When active, the :attr:`cmap` is used to colour positive values, and
the :attr:`negativeCmap` is used to colour negative values.
"""
useNegativeCmap = props.Boolean(default=False)
"""When ``True``, the :attr:`cmap` is used to colour positive values,
and the :attr:`negativeCmap` is used to colour negative values.
When this property is enabled, the minimum value for both the
:attr:`displayRange` and :attr:`clippingRange` is set to zero.
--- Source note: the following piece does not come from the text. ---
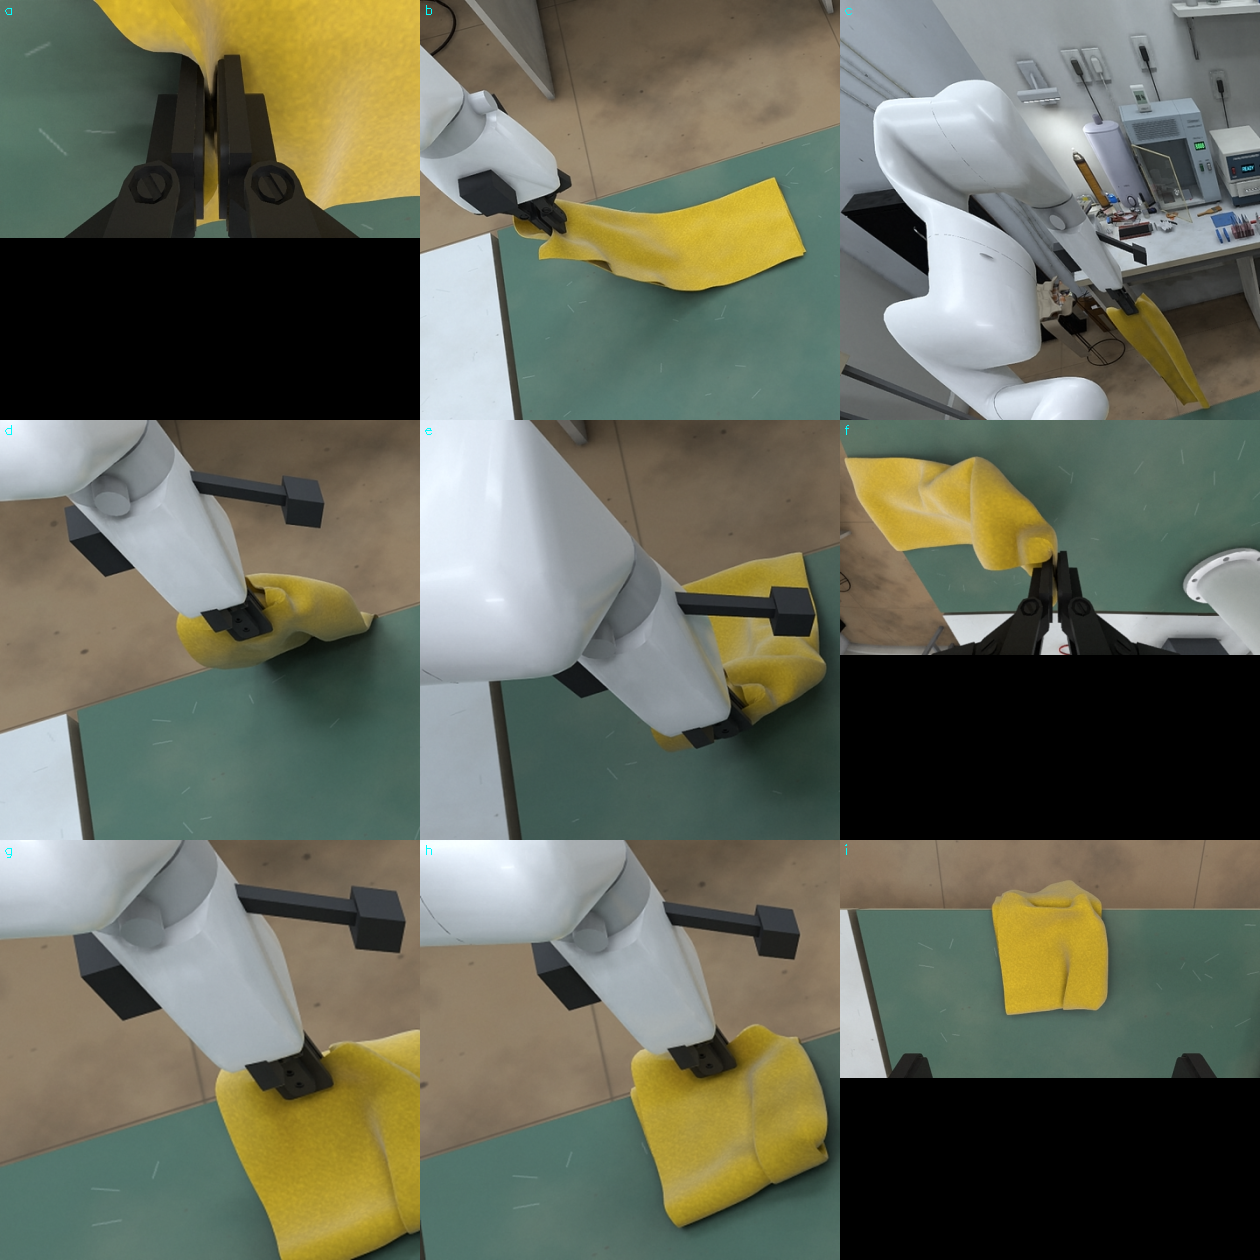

Both
ranges are applied to positive values, and negated/inverted for negative
values.
.. note:: When this property is set to ``True``, the
:attr:`.Display.brightness` and :attr:`.Display.contrast`
properties are disabled, as managing the interaction between
them would be far too complicated.
"""
interpolation = props.Choice(('none', 'linear', 'spline'))
"""How the value shown at a real world location is derived from the
corresponding data value(s). ``none`` is equivalent to nearest neighbour
interpolation.
"""
invert = props.Boolean(default=False)
"""Use an inverted version of the current colour map (see the :attr:`cmap`
property).
"""
linkLowRanges = props.Boolean(default=True)
"""If ``True``, the low bounds on both the :attr:`displayRange` and
:attr:`clippingRange` ranges will be linked together.
"""
linkHighRanges = props.Boolean(default=False)
"""If ``True``, the high bounds on both the :attr:`displayRange` and
:attr:`clippingRange` ranges will be linked together.
"""
def __init__(self,
overlay,
display,
overlayList,
displayCtx,
**kwargs):
"""Create a :class:`VolumeOpts` instance for the specified ``overlay``,
assumed to be an :class:`.Image` instance.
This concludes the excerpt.